Insurance companies have wanted to base their rates on forward-looking models of climate risk in the state for a long time, and new regulations allow that, without needing to cite historical data. In return, the companies promised to write more policies in high-wildfire-risk areas, and to take any firemitigation efforts into account in lowering their rates.

“Insurers gave up some of their rights in order to make them more comfortable doing business with people with insurance policies,” said Amy Bach, executive director of United Policyholders.

But if the past few years have demonstrated anything, it’s that traditional insurance models have had trouble accounting for the “known unknown” risks that climate change poses, the Environmental Defense Fund’s Kousky says, making it difficult to provide coverage affordably.

“I think the big question now, after what we’re seeing in the LA region, is, you know, how far can regulatory changes go in helping maintain insurability in this environment of really catastrophic wildfire risk?” she says.

“It’s the one place where I feel lots of Americans are seeing the costs of climate hit their pocketbooks,” she says. “And it’s like a kitchen table economics problem now. And yet it’s directly related to what we’ve been doing with the climate. And I think it’s maybe one of the first places that lots of people are grappling with that.”

“These newer risk-modeling tools are definitely helping insurers come to terms with what wildfire risk looks like in California and how they’d want to price it in order to ensure that they are ready to pay when claims come in,” she says.

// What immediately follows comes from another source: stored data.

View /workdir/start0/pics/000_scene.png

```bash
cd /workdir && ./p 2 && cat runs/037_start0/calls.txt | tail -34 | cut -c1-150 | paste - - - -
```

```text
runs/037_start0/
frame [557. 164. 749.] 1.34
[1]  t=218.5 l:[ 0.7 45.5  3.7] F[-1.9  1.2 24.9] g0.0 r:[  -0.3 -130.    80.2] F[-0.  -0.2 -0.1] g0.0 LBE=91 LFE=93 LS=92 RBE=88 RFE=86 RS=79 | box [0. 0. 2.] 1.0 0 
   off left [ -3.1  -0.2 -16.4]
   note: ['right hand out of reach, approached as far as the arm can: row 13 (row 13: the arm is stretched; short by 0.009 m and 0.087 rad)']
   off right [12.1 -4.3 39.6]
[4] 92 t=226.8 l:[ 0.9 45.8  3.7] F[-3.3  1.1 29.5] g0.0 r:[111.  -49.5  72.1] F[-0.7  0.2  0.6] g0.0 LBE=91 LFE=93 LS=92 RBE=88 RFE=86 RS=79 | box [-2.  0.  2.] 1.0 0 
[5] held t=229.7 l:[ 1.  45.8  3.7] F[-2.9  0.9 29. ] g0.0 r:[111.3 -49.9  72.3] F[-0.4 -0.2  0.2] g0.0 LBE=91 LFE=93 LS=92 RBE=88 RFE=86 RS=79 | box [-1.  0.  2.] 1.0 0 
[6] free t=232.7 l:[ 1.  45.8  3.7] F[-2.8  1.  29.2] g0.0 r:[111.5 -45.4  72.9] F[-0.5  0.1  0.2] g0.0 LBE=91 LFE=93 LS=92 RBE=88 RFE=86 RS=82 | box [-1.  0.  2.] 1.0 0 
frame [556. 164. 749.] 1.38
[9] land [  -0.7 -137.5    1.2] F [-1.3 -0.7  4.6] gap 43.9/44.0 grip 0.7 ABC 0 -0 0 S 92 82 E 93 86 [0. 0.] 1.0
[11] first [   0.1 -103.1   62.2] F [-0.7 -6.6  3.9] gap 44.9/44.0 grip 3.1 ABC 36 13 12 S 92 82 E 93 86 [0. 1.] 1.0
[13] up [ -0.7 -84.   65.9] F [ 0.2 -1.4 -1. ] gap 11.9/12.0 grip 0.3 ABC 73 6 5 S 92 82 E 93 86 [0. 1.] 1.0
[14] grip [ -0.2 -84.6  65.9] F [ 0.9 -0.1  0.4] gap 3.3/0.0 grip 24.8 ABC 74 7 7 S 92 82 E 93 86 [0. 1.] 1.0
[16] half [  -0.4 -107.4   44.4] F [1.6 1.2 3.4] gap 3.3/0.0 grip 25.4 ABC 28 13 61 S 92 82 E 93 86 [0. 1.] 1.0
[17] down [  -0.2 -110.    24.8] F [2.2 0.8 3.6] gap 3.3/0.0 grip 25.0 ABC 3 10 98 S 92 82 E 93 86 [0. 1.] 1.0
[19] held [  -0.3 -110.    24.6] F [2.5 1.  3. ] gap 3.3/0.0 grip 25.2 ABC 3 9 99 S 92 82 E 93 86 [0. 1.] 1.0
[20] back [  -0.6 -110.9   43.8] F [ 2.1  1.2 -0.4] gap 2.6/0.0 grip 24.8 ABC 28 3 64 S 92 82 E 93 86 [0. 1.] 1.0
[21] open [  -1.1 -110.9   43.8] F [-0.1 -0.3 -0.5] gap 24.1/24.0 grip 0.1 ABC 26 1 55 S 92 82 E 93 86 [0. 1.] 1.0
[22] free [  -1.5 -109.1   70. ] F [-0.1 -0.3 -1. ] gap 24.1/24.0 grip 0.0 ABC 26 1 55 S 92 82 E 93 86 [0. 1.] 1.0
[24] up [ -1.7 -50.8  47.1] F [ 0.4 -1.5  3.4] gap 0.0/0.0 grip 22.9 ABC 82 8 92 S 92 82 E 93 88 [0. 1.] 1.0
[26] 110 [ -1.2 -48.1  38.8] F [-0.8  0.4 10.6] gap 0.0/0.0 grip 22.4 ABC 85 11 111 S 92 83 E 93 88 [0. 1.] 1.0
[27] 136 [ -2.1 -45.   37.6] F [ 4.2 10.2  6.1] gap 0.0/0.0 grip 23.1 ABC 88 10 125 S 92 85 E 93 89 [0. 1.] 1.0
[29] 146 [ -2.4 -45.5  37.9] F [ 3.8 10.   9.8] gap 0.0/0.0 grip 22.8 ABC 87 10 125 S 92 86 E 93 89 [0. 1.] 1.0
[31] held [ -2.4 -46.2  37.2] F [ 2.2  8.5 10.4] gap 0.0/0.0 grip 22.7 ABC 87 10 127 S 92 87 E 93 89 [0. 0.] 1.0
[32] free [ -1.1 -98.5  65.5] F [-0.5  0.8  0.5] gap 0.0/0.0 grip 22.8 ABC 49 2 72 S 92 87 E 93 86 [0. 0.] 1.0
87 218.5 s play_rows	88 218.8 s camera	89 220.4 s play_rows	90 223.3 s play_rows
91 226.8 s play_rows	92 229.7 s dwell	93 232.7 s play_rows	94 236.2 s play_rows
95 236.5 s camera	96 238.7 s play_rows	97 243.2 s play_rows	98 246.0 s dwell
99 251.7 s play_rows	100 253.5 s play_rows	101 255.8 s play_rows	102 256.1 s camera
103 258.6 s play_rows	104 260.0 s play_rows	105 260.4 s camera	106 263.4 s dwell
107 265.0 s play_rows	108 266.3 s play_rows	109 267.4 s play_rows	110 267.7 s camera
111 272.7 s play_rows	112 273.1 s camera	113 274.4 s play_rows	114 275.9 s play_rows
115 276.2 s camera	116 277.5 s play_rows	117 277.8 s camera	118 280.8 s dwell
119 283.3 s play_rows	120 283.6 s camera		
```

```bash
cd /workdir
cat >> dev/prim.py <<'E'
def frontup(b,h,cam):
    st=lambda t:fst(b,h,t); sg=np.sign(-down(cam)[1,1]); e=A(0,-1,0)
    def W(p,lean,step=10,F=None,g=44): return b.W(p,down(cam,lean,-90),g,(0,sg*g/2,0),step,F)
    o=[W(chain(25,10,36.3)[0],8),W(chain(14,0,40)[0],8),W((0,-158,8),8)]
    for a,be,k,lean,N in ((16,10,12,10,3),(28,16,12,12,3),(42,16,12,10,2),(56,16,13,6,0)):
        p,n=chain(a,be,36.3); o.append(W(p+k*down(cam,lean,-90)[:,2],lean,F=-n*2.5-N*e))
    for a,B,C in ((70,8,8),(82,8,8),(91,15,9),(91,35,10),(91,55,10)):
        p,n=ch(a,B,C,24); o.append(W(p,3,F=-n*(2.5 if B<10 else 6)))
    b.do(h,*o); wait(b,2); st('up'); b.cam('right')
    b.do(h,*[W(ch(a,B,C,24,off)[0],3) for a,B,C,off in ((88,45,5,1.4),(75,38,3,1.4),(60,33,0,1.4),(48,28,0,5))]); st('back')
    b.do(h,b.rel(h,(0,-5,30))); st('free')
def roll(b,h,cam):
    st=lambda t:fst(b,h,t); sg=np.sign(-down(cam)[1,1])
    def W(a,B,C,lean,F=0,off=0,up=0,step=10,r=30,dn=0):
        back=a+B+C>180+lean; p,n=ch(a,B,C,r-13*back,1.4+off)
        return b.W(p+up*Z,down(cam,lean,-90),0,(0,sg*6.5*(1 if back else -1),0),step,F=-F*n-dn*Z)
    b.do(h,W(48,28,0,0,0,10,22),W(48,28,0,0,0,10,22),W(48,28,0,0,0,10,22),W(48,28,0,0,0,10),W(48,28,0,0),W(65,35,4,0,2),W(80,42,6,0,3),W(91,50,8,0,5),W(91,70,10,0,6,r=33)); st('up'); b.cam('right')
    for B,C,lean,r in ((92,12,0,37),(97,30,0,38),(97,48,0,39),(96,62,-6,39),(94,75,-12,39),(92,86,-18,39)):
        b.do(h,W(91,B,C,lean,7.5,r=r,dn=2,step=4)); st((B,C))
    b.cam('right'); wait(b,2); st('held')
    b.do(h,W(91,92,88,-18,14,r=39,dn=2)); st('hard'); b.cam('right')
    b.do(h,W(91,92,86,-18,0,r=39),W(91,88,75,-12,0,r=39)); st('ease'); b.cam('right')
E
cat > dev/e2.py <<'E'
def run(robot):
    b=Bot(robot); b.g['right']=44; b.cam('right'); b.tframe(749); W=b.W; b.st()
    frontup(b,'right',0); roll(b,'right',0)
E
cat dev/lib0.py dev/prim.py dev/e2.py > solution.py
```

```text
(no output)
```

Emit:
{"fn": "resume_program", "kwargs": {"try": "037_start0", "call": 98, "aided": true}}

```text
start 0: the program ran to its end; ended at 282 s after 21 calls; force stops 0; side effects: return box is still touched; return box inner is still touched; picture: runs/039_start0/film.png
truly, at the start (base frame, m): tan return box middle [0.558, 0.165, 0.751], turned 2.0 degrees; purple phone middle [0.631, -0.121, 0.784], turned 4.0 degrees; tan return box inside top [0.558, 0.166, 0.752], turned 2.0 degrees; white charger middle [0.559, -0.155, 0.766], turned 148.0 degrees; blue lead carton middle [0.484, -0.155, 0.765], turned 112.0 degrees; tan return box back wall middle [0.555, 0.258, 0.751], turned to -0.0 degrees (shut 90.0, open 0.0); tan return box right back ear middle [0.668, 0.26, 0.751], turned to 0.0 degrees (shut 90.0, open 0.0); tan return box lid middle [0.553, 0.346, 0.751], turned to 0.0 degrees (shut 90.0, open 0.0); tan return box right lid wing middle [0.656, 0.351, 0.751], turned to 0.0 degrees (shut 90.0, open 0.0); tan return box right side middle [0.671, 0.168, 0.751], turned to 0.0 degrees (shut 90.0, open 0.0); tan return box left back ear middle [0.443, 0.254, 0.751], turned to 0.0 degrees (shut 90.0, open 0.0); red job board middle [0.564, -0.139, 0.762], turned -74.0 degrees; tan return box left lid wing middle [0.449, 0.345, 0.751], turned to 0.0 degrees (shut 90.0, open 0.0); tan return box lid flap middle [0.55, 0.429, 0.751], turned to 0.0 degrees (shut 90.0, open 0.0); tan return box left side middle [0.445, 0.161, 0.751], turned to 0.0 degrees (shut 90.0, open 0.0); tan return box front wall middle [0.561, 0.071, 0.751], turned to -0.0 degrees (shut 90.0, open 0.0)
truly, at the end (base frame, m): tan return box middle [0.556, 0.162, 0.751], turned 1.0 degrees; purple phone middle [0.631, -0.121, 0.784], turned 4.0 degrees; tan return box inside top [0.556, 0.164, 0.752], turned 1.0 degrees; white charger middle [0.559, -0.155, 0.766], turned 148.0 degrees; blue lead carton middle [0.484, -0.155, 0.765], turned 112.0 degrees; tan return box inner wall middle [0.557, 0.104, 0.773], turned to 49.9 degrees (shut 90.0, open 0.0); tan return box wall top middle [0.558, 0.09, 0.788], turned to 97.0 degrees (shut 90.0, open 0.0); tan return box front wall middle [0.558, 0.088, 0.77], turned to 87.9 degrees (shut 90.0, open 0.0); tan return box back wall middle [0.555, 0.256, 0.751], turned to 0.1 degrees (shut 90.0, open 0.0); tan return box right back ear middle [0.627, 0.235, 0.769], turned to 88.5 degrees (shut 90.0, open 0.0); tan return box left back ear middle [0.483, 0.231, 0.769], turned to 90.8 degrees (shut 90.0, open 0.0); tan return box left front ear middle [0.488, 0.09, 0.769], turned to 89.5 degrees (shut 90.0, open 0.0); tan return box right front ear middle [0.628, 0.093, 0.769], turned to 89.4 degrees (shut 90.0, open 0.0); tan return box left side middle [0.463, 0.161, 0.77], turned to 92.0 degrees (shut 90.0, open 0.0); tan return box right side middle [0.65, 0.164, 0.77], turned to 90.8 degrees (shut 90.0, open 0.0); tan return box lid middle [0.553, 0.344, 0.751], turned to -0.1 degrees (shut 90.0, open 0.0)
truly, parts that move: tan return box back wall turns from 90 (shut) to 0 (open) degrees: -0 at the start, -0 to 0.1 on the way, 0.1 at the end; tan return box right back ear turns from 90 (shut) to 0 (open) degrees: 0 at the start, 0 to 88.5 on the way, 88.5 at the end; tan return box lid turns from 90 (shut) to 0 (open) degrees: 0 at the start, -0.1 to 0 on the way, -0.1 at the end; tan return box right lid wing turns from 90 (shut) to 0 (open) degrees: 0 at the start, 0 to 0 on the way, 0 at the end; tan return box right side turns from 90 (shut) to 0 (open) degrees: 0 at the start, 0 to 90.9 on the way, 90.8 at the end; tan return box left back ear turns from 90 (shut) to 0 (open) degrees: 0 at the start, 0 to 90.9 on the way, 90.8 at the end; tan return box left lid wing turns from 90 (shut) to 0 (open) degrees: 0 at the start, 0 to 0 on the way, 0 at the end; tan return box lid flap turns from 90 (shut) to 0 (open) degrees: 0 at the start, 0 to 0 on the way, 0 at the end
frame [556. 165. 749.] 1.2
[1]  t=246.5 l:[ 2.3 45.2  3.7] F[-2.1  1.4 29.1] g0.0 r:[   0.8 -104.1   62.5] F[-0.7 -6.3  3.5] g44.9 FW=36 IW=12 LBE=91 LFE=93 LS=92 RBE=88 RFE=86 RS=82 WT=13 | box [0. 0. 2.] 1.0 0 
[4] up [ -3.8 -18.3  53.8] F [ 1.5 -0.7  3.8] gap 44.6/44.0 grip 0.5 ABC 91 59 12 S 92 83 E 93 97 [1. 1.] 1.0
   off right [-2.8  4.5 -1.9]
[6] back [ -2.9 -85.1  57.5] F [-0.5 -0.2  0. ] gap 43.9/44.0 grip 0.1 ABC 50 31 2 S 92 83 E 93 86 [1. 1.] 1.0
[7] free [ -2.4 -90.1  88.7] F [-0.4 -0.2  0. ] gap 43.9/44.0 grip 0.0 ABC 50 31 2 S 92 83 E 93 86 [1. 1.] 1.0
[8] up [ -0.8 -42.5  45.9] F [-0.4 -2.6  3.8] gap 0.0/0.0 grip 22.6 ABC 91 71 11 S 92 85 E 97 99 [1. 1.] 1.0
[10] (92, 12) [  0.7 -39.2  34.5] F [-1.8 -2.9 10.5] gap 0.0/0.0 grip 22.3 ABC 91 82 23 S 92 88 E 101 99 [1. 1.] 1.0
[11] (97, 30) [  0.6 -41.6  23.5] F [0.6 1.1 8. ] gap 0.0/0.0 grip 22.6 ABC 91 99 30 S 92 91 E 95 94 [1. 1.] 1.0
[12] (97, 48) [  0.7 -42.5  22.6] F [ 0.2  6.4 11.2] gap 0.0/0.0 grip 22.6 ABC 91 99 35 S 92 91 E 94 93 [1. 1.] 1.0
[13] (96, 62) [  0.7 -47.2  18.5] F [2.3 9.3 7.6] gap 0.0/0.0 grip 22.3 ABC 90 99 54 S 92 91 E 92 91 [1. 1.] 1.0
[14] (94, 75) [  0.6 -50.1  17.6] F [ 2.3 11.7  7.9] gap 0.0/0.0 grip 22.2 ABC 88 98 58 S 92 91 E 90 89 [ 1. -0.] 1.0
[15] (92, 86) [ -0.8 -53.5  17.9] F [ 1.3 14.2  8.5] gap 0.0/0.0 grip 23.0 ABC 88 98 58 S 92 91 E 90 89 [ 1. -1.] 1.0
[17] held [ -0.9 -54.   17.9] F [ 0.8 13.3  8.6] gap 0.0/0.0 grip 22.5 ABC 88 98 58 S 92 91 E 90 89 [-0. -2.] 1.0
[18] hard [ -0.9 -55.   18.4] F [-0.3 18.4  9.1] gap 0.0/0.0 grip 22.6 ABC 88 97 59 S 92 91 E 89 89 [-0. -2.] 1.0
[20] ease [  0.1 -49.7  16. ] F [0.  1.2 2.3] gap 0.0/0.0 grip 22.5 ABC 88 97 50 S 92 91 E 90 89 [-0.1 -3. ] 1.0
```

Climate Change is Upending the Insurance Cost of Homebuilding in the United States: Los Angeles Wildfires and Hurricanes Are Coming to an End

She says that increased costs of the construction materials and skilled labor needed to repair and rebuild homes are among other things that are going up. That’s the case across the country.

As the wildfires in Los Angeles tear through hillsides, raze neighborhoods and displace residents, it’s too early to know how vast the destruction will be when the last of the flames is put out. Initial estimates say that the costs will be huge. One leading climate scientist, Daniel Swain of the University of California, Los Angeles, told KQED that the fires could become some of the costliest in U.S. history; as of Monday afternoon, AccuWeather experts said that total losses could cost somewhere from $250 billion to $275 billion.

Experts and policymakers agree: Climate change is upending the way that homes are insured in the United States. What used to be “once-in-a-Generation” weather catastrophes occur more and more frequently across the country. And as insurance companies contend with the sum total of these disasters, those higher costs are passed on to policyholders.